Untungnya, Qin Shu tidak bisa pergi ke sekolah sekarang.
Kakak Fu Tingyan tidak memperbolehkan wanita itu pergi keluar. Bahkan, pihak sekolah pun juga tidak akan membiarkan siswa dengan perilaku yang buruk seperti Qin Shu masuk ke kelas.
Jika teman-teman di sekolah tahu bahwa Qin Shu adalah kakak iparnya,
Akh!!
Fu Tingyan tidak mau membayangkan gambaran yang terlalu indah.
Senang rasanya memiliki seorang pria yang selalu melindungi dalam hal apapun.
Hati Qin Shu terasa manis. Pagi ini, dia makan sedikit lebih banyak dari biasanya.
Setelah menyelesaikan sarapannya, Qin Shu teringat sesuatu dan berujar pada Fu Tingyu.

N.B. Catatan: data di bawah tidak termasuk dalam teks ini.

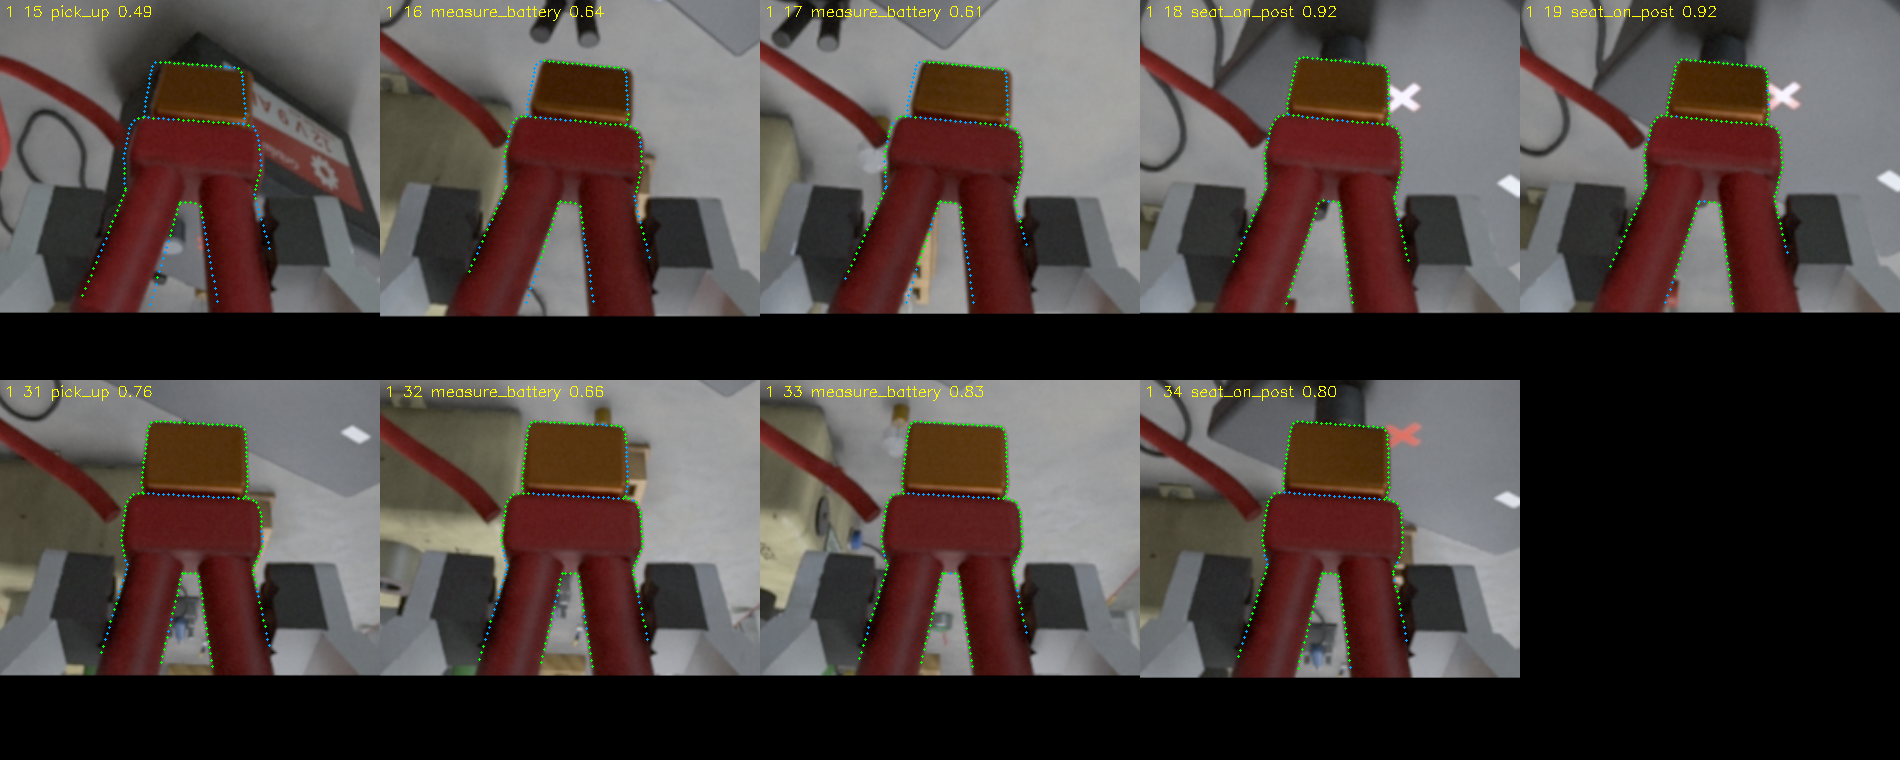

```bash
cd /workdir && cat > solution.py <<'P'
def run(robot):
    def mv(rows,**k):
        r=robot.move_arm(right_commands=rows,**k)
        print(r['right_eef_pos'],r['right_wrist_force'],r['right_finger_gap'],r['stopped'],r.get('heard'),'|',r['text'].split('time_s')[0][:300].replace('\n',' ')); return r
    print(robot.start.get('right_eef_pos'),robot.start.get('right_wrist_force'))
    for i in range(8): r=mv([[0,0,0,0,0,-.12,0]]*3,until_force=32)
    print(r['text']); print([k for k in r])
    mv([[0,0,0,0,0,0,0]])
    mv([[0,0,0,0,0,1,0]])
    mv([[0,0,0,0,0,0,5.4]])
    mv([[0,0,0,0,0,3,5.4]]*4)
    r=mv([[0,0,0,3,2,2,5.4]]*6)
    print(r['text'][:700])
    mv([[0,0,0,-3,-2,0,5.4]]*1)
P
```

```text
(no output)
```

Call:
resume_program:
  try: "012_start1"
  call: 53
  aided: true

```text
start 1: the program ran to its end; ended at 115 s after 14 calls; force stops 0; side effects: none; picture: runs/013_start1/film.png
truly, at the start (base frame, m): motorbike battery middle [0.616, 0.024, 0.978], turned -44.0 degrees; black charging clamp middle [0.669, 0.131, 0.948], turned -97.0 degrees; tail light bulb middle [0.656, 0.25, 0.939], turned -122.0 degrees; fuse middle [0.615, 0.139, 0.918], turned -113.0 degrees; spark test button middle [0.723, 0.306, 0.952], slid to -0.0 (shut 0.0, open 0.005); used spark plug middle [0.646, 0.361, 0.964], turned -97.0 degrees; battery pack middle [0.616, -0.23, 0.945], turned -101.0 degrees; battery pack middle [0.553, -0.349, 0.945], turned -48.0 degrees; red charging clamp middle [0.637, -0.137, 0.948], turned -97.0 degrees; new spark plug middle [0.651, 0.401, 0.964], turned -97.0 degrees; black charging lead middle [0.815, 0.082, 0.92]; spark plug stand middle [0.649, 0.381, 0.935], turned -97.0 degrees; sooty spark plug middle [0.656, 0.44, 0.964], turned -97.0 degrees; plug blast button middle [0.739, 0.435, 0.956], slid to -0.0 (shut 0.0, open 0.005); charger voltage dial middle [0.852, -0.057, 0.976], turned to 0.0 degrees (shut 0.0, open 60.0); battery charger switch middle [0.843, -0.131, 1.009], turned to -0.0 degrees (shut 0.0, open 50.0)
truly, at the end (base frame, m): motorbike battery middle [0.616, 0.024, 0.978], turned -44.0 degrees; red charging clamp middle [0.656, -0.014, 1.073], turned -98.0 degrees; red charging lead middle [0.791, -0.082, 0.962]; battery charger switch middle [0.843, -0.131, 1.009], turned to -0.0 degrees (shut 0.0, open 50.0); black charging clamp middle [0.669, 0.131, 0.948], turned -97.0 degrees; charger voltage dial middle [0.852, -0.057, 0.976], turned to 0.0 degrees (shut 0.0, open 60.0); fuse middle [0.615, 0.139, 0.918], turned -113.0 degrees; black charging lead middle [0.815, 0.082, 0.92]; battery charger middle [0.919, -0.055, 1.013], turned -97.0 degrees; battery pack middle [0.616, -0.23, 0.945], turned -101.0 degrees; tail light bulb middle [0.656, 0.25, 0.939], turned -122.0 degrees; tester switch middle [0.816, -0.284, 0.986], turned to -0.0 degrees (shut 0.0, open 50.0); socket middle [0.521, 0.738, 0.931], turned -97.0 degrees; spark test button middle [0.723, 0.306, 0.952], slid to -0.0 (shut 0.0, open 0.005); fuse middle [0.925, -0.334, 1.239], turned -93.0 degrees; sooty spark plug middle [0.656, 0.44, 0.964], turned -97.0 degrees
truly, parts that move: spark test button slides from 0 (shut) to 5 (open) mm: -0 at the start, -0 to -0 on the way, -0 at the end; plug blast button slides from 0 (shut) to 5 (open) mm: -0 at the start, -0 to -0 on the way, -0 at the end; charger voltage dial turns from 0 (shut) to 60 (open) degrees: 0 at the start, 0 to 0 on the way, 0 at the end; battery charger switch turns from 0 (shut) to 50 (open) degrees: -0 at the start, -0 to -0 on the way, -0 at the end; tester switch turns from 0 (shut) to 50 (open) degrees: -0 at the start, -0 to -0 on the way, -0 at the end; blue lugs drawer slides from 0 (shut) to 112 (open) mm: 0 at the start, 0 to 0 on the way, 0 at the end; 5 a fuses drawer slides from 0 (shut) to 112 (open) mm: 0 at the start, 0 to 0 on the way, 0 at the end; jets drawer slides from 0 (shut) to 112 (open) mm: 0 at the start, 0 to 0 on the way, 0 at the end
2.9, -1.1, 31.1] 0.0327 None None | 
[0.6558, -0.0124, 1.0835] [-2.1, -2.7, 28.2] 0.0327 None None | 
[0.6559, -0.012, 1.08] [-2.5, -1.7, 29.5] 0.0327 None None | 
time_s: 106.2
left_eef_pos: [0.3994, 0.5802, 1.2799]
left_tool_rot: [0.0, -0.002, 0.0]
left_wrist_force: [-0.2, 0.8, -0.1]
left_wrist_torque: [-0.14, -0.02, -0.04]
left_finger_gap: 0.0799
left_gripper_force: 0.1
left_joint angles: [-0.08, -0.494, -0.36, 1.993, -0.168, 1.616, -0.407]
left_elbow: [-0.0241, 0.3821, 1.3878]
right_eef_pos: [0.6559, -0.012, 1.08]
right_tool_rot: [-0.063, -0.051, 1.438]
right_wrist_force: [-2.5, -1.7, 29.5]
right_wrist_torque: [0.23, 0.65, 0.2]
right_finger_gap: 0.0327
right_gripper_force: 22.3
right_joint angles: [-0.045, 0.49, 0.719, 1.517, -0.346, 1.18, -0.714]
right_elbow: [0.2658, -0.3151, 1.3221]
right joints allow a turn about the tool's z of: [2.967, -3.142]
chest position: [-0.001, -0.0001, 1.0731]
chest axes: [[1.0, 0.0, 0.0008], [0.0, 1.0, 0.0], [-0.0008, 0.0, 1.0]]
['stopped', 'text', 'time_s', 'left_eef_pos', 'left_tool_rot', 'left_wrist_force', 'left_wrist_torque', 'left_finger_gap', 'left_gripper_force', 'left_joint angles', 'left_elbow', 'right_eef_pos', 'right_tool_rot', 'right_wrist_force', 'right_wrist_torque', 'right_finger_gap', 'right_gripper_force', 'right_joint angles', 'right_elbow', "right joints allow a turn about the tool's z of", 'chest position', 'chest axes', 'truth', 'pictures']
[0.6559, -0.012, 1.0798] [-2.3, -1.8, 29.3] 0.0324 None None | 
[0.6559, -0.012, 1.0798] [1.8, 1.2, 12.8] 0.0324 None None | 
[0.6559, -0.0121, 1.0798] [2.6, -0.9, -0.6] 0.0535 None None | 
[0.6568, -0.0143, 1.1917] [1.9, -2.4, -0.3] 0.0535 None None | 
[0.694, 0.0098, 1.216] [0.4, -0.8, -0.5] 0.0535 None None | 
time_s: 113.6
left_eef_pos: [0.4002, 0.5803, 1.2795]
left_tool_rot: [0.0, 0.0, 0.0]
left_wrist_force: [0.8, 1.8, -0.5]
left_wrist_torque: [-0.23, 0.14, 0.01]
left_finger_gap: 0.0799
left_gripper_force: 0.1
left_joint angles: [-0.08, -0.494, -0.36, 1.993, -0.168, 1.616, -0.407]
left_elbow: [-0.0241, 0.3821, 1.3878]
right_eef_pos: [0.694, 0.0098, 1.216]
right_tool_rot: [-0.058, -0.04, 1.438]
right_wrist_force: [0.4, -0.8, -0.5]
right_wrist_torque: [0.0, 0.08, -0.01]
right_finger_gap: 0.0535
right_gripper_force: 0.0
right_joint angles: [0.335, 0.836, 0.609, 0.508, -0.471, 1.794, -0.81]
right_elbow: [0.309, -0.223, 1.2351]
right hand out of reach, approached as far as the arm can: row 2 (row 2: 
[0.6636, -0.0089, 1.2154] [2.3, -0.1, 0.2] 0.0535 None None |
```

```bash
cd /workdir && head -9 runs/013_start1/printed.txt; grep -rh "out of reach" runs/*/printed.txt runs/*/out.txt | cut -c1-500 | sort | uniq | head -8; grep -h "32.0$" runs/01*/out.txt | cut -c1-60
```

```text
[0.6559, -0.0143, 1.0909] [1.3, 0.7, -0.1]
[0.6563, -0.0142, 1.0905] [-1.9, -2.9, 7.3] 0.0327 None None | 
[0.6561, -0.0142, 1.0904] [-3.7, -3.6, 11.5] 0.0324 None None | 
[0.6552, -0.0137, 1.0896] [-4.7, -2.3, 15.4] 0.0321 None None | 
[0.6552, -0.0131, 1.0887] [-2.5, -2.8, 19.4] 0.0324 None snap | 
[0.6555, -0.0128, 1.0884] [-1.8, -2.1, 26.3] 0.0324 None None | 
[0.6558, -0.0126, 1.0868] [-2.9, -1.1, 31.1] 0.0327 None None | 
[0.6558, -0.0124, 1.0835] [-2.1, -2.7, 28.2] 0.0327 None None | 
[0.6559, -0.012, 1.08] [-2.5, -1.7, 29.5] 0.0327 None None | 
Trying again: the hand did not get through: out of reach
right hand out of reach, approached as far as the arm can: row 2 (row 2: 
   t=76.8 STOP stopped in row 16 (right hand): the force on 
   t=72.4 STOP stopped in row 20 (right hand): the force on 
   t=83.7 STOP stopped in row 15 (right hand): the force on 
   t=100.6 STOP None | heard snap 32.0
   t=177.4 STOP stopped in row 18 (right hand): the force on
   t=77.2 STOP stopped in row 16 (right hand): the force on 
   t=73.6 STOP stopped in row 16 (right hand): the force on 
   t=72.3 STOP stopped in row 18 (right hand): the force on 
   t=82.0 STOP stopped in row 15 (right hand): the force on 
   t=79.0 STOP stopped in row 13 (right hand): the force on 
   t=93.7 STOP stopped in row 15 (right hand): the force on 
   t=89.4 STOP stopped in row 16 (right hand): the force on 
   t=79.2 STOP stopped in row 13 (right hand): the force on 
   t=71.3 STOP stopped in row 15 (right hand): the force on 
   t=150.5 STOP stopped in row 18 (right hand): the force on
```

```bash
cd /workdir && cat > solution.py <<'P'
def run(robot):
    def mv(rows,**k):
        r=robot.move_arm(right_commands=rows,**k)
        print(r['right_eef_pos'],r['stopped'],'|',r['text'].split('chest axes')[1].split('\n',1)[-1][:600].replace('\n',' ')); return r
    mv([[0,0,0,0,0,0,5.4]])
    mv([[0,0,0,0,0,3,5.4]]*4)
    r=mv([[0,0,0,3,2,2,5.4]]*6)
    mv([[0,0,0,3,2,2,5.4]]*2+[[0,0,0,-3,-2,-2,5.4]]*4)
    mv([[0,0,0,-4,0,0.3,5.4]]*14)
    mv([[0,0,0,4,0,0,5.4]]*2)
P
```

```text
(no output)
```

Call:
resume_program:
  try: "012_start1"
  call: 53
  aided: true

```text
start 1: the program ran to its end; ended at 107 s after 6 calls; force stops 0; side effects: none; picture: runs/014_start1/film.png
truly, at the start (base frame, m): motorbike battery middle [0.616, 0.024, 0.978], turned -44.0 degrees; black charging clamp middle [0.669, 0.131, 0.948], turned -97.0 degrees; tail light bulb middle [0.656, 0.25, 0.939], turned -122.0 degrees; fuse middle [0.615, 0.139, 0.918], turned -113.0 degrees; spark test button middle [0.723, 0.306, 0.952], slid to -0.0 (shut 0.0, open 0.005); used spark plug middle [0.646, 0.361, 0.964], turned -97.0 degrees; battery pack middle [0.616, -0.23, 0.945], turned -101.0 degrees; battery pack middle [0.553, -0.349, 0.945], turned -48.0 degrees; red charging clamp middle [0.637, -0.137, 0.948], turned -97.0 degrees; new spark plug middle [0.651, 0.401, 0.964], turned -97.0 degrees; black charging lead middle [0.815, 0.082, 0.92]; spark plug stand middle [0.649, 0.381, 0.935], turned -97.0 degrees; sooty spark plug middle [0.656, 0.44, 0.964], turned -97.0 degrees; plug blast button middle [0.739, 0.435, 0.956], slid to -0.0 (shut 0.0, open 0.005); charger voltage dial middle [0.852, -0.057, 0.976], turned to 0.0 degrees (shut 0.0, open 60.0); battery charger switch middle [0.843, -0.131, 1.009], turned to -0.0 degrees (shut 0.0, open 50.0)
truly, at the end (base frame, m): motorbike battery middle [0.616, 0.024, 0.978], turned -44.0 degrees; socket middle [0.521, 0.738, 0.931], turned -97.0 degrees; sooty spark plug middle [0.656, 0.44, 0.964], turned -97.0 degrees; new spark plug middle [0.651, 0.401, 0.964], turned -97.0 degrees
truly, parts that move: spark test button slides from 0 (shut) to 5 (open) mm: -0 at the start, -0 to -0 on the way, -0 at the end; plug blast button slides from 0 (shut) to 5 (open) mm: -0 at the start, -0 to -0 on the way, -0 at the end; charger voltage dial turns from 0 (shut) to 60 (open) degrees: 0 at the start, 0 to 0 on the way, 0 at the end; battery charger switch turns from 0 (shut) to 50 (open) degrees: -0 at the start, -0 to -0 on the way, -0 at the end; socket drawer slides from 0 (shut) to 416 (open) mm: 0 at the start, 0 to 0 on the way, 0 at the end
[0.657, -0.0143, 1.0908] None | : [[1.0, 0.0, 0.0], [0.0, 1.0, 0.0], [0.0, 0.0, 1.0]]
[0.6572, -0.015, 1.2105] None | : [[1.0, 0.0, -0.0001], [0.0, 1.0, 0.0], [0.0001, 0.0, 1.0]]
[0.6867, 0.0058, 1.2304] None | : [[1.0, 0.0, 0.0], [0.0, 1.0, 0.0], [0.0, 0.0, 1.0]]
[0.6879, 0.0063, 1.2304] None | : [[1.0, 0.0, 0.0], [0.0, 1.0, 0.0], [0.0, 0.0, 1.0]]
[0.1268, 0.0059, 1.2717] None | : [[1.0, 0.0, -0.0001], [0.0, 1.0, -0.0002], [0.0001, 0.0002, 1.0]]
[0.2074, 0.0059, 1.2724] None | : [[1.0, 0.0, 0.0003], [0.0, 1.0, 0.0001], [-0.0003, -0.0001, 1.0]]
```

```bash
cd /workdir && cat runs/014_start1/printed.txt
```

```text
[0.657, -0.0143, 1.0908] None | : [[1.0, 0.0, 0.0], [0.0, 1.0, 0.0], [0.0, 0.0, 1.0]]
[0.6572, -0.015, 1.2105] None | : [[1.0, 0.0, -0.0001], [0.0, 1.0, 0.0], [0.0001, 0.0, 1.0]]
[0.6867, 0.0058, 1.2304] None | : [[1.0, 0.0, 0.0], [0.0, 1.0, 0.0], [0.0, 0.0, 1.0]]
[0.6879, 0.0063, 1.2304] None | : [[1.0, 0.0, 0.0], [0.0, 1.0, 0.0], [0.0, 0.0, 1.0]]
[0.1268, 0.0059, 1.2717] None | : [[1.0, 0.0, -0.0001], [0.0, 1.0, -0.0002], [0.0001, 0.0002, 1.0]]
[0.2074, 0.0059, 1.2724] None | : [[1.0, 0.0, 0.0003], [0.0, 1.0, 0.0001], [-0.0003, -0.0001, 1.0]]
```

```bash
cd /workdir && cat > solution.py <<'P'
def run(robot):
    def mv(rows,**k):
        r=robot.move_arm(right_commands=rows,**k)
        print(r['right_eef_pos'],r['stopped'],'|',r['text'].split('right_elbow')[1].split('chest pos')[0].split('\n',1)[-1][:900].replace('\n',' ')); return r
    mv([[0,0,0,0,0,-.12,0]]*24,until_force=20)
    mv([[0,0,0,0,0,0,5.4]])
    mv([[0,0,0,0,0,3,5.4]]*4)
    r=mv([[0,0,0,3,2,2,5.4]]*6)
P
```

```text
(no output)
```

"Yu, aku berencana melanjutkan pendidikanku di sekolah agar bisa mendapatkan ijazah kelulusan dari SMA Linxi."
Fu Tingyan tidak bisa menahan tawanya. "Kakak ipar, aku benar-benar tidak berniat merendahkanmu, tapi dilihat dari nilaimu yang selalu menempati peringkat terendah di kelas, bahkan jika kamu bersekolah pun tidak akan ada gunanya. Jika orang lain tahu bahwa kamu adalah istri kakakku, mereka pasti akan menertawakanmu tanpa henti."